Many fiction writers will recognize this blessed state when, as Hemingway said, "the book was writing itself."
Kandel, who had abandoned a top-of-the-heap Hollywood job as head of worldwide publicity for Warner Bros., thought she'd died and gone to heaven — a heaven in which she was privileged not just to create the sort of world she had so enjoyed as a bookish young girl, but one where, as a mature woman, she found herself setting to rest childhood issues.
The book that resulted, part one of a planned three-part series, is "The Scarlet Stockings, The Enchanted Riddle," a young adult novel that was snapped up by Dutton Children's Books and which is expected to make a splash next holiday season (if it waits that long).
With a delightful pink-on-pink cover touched with gilt, a plot blending magic and mystery, about a young orphan girl who longs to be a ballerina (but whose needs go much deeper), and an elusive riddle that pushes the action of the book forward, it's likely to draw in many a young person.
Even Kandel, who will visit Hawai'i this weekend, has been surprised at how wide a net Daphne and her magic stockings can cast. Just last week, she was invited to give a reading in inner-city San Diego. She expected an audience of 9- to 12-year-olds. Instead, she got tattooed, tough-looking urban teens and pre-teens, bused in from a government-run special school for homeless and troubled youth. The boy in the front row, who topped her by several inches, wore a T-shirt that said, "I would rather chew on barbed wire than listen to you."
"My knees were knocking," said Kandel, who, even after many years in America speaks the soft, cultured accent of her British childhood. "But I started talking to them about the book as both an interior and exterior study of a character. She is lonely. She can't love. She can't trust. She has absolutely no self-confidence — all this dating back to my own childhood, let it be said. ... And the rest is proverbial history. There was not a movement, not a sound once I began to read. And they got it. And it was those huge, scary boys that asked the most questions. That that should happen means so much to me."
In writing "The Scarlet Stockings," which posits a spell cast by the 17th-century inventor of ballet designed to ensure the survival of the dance, Kandel wanted to write a book like the ones she loved in childhood, when books were her escape and her solace.
She was, she says, "fat, insecure, very shy," sent to boarding school at a young age though she begged to stay home.
She loved books with magic, mystery, glamour, excitement, fun, adventure and humor — "Anne of Green Gables" was her very favorite. She wanted her book to have all these attributes (and it does, most charmingly), but, she said, "I really was most interested, within the context of the genre, to try to portray the inner life of this person."
It is the life of someone whose outward quest is but a mirror of their inward search for confidence, security, a sense of self and of proper place.
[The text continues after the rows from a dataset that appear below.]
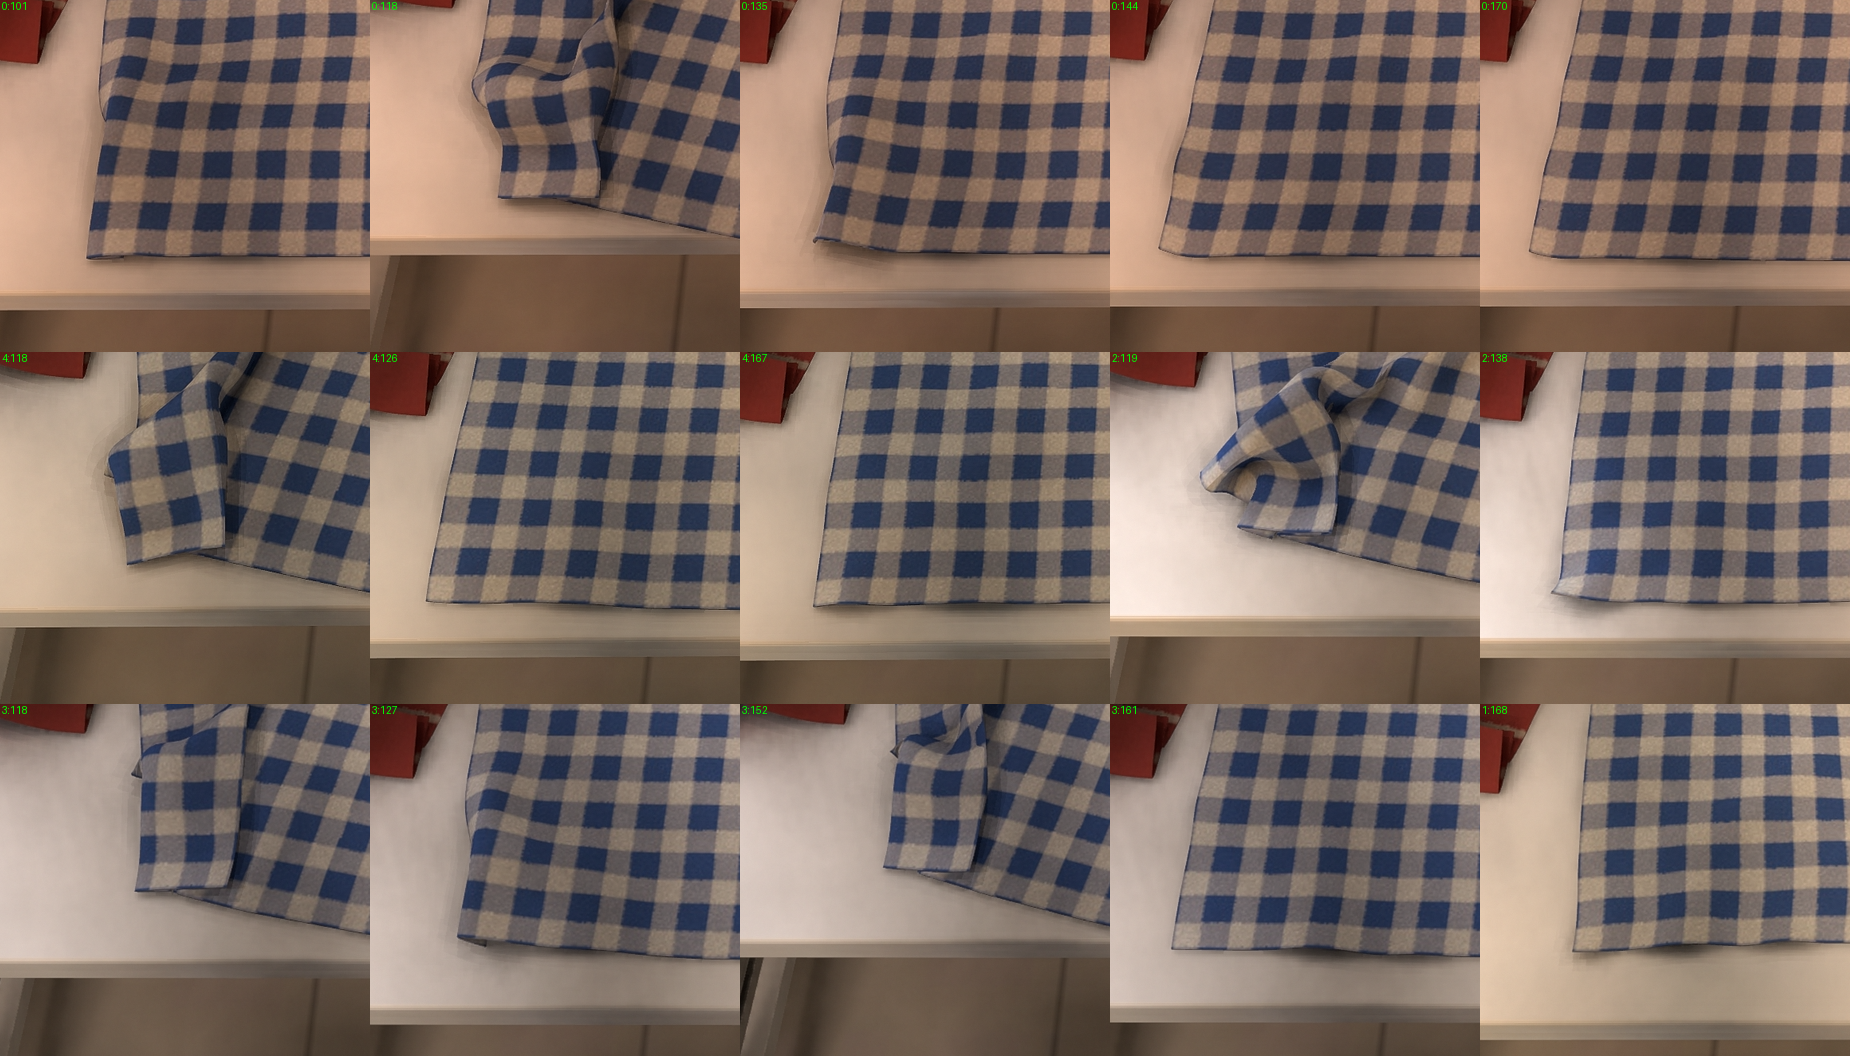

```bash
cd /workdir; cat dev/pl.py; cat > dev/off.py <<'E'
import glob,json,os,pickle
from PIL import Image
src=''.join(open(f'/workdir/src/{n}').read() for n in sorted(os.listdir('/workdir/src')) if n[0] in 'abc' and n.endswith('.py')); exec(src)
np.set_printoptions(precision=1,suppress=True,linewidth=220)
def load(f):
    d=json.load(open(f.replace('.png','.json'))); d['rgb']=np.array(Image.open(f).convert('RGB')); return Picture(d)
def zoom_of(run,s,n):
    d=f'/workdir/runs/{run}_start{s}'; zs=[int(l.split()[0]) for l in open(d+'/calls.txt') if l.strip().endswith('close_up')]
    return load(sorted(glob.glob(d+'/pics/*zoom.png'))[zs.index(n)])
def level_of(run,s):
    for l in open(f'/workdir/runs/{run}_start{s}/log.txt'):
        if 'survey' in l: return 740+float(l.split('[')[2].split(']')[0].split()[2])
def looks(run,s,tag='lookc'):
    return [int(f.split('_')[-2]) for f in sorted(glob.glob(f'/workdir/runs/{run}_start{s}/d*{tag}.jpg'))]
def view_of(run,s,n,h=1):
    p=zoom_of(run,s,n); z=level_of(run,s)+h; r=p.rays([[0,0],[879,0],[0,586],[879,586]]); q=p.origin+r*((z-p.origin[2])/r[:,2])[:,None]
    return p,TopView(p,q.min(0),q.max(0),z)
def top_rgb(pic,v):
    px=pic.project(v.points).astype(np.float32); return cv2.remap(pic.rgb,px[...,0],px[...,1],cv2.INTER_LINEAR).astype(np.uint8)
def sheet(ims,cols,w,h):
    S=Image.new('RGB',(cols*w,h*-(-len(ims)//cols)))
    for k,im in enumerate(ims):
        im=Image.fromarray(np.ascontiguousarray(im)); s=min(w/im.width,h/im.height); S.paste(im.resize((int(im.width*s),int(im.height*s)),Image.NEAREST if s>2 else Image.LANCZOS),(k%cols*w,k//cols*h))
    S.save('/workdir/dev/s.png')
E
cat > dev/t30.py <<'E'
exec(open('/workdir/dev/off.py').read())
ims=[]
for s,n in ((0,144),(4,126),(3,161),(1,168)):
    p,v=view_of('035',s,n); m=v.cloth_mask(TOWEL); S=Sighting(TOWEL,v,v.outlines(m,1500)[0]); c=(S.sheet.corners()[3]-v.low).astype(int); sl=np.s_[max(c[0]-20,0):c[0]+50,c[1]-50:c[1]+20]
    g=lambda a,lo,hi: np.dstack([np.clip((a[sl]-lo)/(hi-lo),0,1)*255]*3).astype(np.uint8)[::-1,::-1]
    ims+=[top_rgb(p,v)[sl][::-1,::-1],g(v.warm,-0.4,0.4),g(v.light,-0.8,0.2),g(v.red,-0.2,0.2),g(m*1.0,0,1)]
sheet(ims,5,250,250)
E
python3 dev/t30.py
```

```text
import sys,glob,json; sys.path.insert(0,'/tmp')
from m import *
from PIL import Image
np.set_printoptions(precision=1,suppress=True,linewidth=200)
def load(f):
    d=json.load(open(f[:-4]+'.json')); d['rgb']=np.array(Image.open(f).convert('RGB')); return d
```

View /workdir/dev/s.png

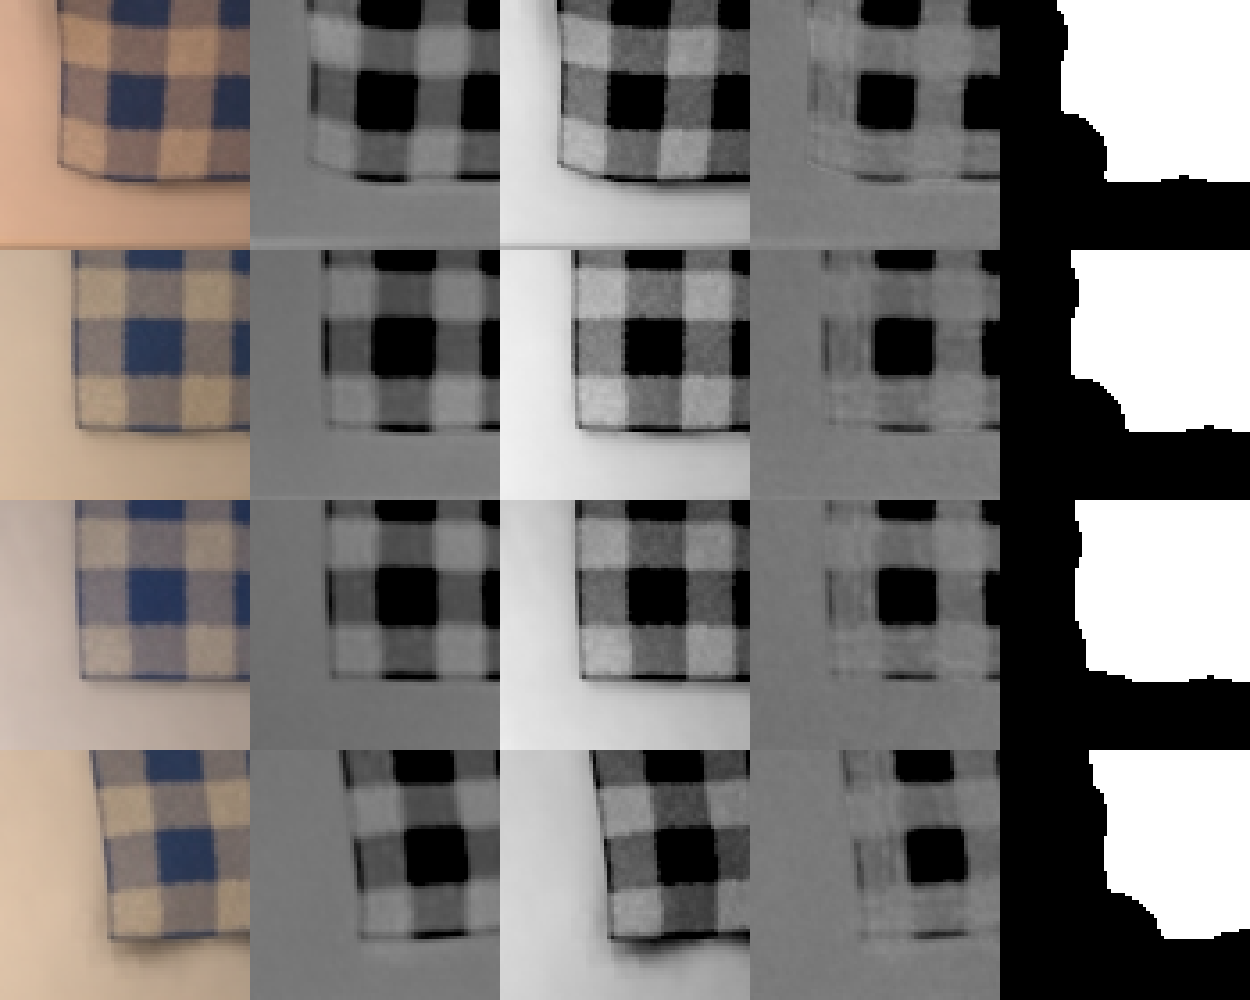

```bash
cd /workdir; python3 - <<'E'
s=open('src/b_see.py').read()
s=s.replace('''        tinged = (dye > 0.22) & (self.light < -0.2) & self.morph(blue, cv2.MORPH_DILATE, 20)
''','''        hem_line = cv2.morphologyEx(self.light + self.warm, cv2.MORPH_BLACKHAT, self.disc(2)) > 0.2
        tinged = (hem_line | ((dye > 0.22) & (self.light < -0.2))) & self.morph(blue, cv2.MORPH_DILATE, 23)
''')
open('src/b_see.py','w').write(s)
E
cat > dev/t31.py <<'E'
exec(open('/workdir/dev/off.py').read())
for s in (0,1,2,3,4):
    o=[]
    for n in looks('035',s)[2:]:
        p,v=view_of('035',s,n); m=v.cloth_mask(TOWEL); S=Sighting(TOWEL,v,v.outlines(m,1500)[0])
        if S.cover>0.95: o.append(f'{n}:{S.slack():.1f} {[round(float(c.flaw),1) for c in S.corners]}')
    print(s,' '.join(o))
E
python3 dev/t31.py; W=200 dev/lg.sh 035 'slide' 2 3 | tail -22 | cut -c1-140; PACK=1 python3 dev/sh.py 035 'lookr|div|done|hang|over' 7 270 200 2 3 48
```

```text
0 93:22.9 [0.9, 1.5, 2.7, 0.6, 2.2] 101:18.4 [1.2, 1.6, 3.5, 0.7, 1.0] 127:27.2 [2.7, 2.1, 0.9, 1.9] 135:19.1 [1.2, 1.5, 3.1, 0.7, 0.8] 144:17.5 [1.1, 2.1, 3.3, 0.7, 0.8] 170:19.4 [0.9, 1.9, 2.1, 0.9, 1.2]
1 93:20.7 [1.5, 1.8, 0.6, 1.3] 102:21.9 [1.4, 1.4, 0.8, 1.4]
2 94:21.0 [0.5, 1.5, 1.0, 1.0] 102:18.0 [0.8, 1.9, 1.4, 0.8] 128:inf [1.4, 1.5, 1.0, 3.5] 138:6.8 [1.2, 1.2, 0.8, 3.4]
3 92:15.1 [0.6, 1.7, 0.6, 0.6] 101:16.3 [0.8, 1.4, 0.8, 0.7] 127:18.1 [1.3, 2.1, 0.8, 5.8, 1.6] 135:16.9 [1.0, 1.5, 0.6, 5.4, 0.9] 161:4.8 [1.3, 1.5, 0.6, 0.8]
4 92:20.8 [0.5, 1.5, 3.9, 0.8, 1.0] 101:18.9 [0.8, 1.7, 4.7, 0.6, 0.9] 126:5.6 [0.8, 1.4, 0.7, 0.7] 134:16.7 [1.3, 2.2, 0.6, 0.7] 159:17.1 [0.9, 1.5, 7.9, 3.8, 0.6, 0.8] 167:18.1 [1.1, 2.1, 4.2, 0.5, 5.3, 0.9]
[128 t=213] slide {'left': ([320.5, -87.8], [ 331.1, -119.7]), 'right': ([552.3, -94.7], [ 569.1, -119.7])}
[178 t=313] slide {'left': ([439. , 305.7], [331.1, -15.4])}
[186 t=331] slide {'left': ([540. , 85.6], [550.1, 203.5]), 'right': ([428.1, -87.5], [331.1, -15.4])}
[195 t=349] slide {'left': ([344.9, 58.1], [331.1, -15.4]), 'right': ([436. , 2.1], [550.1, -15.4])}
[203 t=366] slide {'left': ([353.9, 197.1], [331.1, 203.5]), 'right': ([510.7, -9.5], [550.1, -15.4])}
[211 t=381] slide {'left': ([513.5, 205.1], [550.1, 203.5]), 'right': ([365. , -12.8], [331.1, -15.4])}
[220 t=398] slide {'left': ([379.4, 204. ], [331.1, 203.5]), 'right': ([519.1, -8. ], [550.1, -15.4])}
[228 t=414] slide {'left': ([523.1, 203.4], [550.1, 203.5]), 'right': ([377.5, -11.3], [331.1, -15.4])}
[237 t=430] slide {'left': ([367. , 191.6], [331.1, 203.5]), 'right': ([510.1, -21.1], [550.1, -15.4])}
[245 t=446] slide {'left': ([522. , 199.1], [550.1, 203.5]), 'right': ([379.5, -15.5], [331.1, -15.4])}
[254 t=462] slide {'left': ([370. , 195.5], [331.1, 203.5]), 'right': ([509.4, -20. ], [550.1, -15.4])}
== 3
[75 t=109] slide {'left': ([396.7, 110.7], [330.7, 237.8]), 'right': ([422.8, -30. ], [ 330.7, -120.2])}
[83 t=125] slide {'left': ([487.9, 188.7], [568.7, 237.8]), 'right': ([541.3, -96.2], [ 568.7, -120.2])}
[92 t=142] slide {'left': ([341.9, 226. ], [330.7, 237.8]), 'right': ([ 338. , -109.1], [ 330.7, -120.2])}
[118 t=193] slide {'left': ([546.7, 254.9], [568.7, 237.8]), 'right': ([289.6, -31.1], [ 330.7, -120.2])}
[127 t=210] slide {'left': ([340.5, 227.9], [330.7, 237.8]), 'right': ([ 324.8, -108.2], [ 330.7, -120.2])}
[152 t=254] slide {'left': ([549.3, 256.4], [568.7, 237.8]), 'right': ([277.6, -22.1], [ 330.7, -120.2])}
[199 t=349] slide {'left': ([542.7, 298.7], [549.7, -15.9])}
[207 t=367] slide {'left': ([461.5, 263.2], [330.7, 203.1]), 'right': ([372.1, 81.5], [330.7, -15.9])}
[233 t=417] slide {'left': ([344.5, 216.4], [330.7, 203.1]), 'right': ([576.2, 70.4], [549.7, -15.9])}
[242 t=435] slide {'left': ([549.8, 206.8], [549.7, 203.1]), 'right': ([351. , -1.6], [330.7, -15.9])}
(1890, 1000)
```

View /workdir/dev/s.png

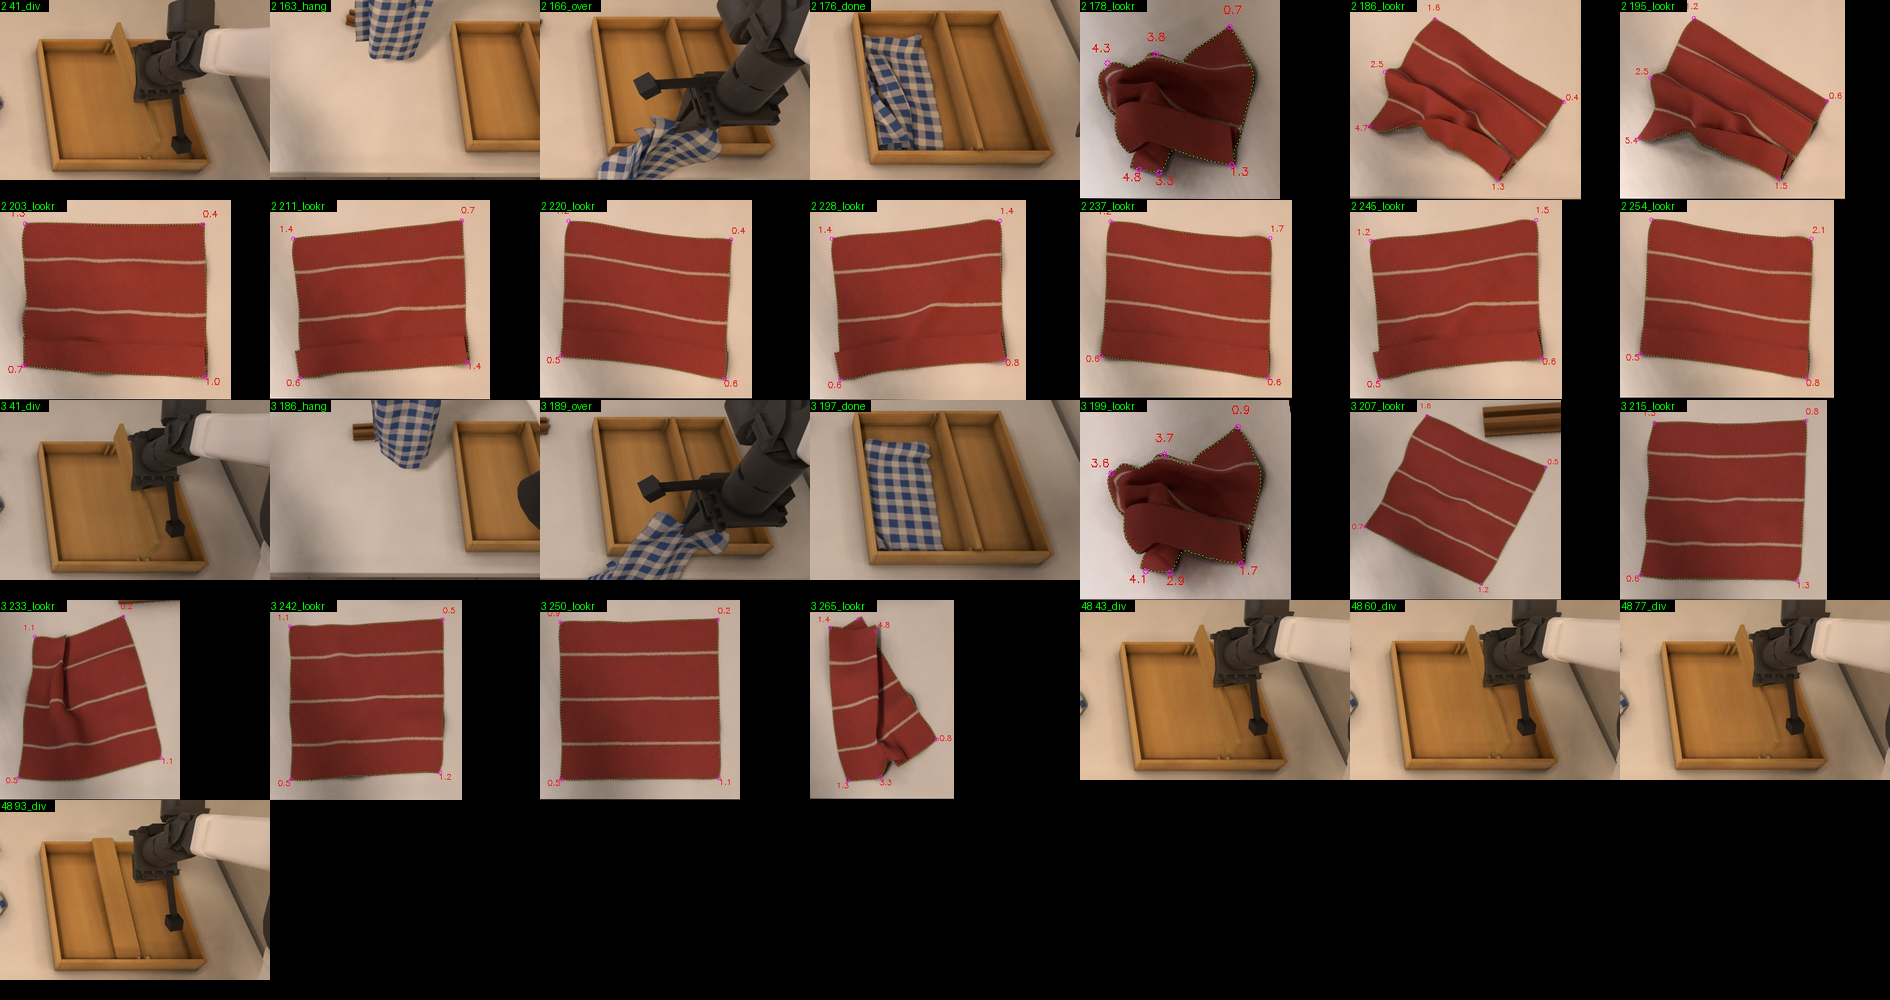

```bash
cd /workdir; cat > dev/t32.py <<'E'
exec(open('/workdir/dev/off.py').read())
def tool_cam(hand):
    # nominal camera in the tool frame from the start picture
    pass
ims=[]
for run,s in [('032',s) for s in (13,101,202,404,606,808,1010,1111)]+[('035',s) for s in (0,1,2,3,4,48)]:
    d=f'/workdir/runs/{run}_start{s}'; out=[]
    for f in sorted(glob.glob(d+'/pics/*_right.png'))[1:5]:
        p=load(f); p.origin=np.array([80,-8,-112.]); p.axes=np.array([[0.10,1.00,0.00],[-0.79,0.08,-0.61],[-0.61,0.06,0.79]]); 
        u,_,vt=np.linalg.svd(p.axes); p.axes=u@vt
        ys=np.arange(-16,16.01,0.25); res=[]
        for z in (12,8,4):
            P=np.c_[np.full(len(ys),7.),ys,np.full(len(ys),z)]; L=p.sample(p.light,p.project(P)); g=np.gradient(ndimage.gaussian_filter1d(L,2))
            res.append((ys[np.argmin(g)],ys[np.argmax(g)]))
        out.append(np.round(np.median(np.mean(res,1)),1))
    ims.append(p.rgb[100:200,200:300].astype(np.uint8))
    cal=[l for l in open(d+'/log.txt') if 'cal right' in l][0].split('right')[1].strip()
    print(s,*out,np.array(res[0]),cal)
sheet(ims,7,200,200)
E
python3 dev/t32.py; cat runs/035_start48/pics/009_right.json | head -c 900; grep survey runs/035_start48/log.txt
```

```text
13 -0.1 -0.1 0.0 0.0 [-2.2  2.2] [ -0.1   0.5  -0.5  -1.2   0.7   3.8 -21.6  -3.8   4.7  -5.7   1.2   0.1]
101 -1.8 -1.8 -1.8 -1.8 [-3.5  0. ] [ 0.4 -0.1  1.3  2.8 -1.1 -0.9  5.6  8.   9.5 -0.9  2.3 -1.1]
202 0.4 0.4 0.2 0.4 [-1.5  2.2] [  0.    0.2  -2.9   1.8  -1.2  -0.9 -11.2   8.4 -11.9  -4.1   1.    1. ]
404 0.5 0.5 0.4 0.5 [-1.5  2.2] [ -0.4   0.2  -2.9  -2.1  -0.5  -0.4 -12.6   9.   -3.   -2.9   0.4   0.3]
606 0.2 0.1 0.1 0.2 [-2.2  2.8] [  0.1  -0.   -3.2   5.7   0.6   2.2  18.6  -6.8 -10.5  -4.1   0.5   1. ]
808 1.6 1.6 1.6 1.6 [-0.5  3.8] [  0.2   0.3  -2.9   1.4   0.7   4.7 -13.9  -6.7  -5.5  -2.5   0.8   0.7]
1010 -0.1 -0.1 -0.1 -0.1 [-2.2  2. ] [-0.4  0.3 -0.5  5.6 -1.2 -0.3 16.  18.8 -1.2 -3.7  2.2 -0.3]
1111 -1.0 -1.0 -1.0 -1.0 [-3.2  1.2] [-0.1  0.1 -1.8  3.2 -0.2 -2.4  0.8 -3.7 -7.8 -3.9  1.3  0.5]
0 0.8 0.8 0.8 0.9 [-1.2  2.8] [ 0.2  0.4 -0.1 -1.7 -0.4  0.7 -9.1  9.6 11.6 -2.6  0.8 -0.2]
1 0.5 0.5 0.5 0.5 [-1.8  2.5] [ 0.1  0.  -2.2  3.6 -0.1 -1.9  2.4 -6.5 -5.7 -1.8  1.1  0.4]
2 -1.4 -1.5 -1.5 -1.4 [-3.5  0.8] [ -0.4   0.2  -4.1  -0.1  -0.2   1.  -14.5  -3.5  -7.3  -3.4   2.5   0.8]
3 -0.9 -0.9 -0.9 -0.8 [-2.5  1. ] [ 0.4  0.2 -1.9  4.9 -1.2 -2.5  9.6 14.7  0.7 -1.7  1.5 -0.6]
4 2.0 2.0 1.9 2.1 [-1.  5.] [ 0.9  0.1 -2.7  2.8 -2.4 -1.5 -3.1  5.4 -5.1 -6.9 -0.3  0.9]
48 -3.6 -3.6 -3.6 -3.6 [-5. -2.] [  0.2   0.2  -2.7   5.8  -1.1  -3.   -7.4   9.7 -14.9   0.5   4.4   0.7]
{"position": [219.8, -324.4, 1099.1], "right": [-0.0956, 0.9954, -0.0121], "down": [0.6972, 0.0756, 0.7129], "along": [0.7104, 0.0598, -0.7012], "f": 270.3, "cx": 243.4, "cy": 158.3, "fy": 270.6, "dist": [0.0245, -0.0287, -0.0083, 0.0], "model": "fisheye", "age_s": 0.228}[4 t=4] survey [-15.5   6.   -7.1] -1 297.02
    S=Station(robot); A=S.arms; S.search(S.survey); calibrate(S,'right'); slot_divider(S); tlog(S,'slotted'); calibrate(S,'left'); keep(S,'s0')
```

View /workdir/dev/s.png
This is the quest, indeed, of every human, which may be why the book reads so effortlessly and enjoyably for adults as well as young people.
Kandel, who had never even kept a diary before, said she knew nothing about writing — but, after 15 years in the movie business, and six years before that in theater publicity for Minneapolis' prestigious Guthrie Theater, she did know plot and story.
She knew from the beginning that she wanted to set the book in London and Paris, where she had grown up, and in the 1920s, a rich artistic time. She also wanted it set behind the scenes in the world of theater.
She wanted a truly nasty bad person (and succeeds, with the prima ballerina assoluta Ova Andova — a person so wicked you want to hiss when her name is uttered, and you shed not a tear when she finds herself ... well, you'll have to read the book).
And she knew her main character would be Daphne, who would — unlike children in such magical classics as the "Narnia Chronicles" and the "Harry Potter" series — meet magic not in a separate world, but at home, in the form of a pair of ballet tights with a mind of their own. The stockings would interact with her, bless her, endanger her and complicate her life immensely.
Kandel doesn't dumb down her characters or her language because she's writing for young people. She uses rhyming Cockney for Daphne's adopted family in Hoxton, and a thick Boris and Natasha-style Russian accent for Andova (always worth a chuckle when she reads aloud to a young audience). She writes as people speak, even if some of the words will fly over younger heads.
"Children make sense of these things. They get it from the sound and the context even if they don't know the words," she said. And beneath the musicup-and-under melodrama of the plot are life's big issues.
As to the fact that she's writing her first book for children when she herself is so far removed from childhood, Kandel says, thoughtfully, "I don't think I could have written this book before now."
All her life's experiences — and in particular, her years at Warner Bros. dealing with "the insanity of fame at any price" — went into the book: "Knowing something, and being able to write it in a way that everybody gets what you're saying is two different things. You have to have lived it to be able to do that."